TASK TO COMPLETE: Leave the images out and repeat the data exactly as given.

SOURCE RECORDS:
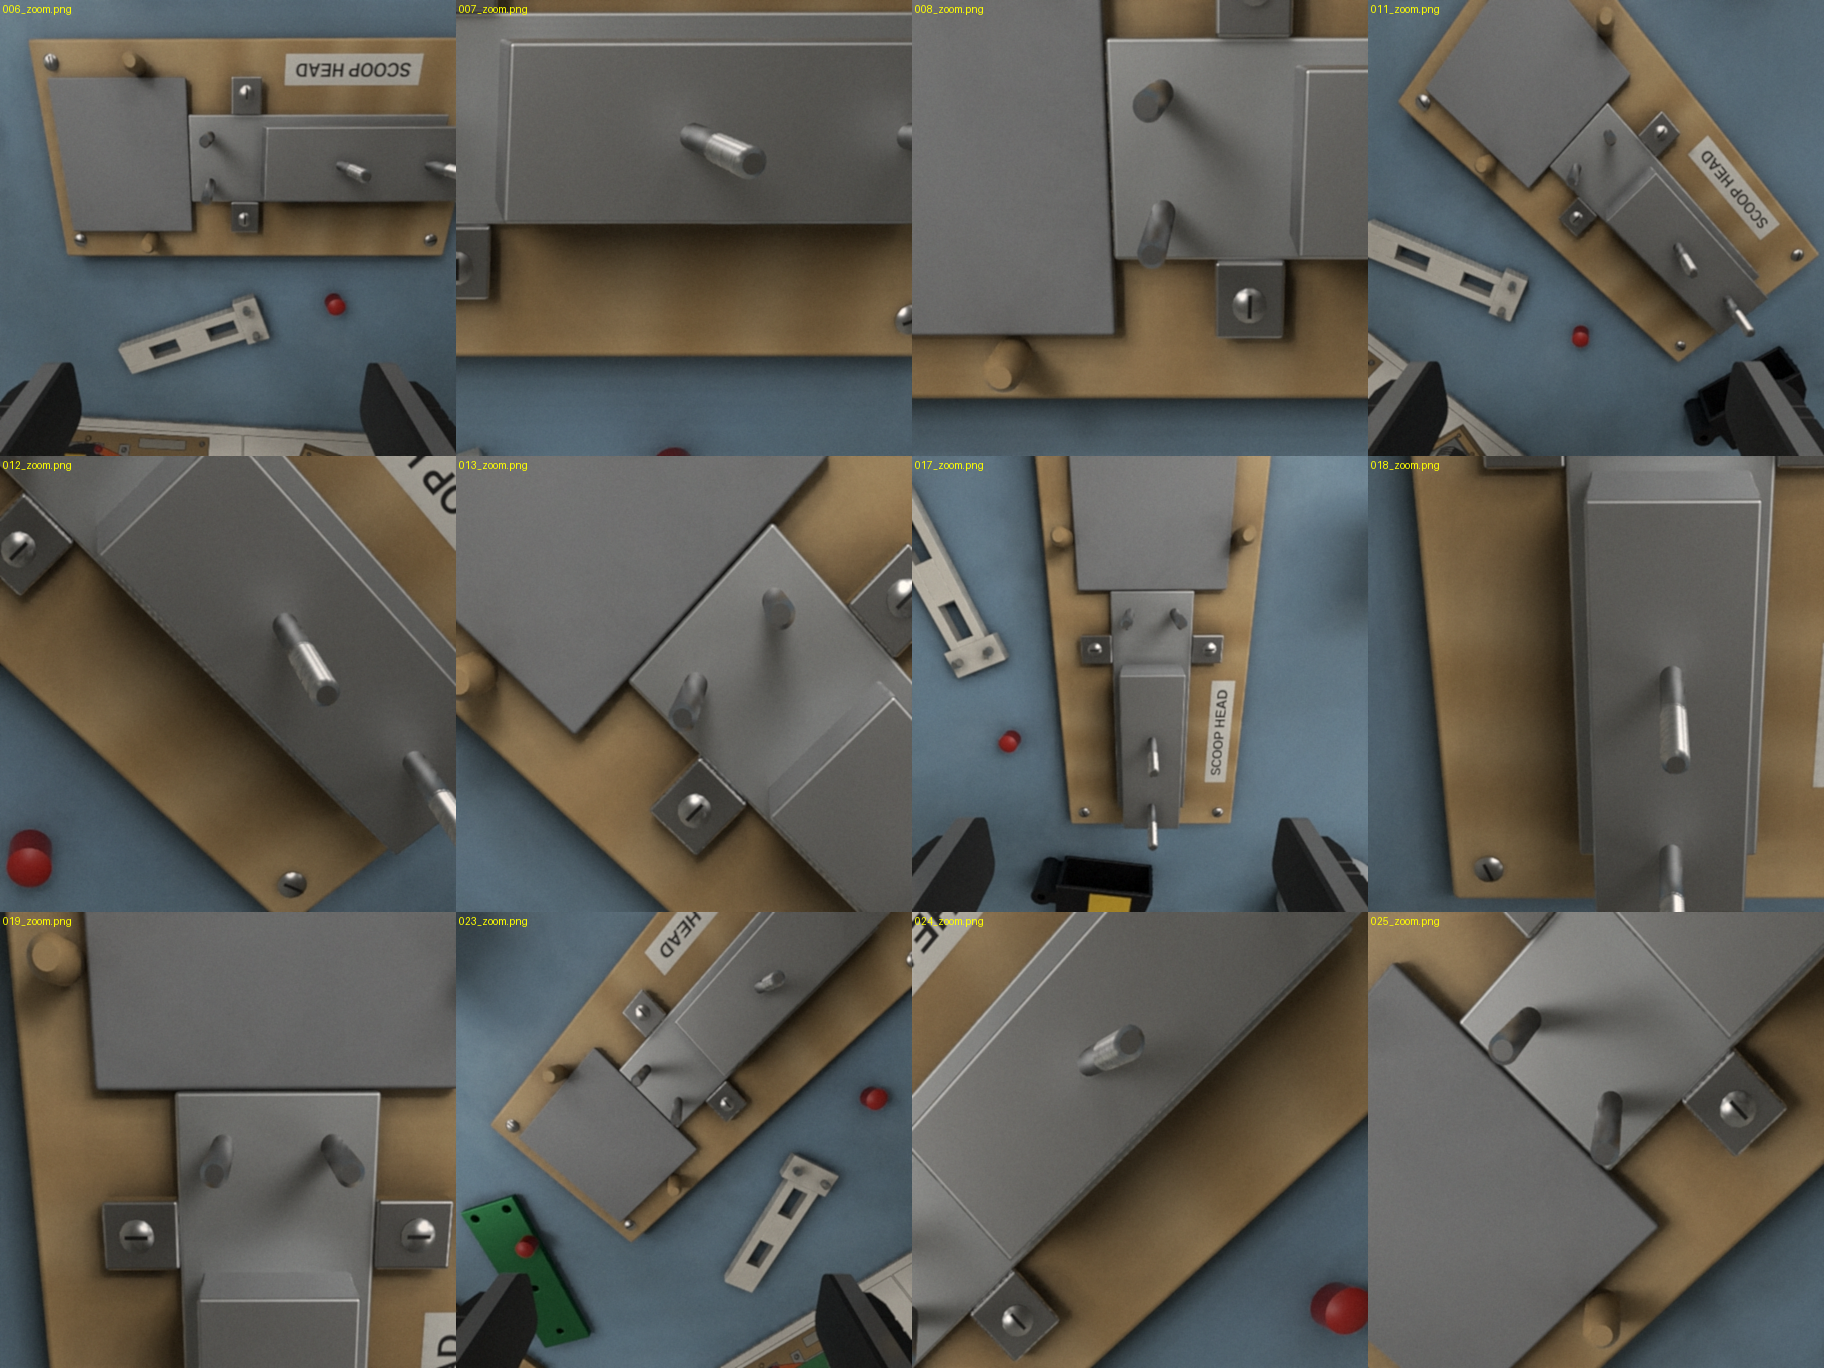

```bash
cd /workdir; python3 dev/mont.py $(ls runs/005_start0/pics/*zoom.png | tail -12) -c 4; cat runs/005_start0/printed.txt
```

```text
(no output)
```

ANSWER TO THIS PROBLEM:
```bash
cd /workdir; python3 dev/mont.py $(ls runs/005_start0/pics/*zoom.png | tail -12) -c 4; cat runs/005_start0/printed.txt
```

```text
(no output)
```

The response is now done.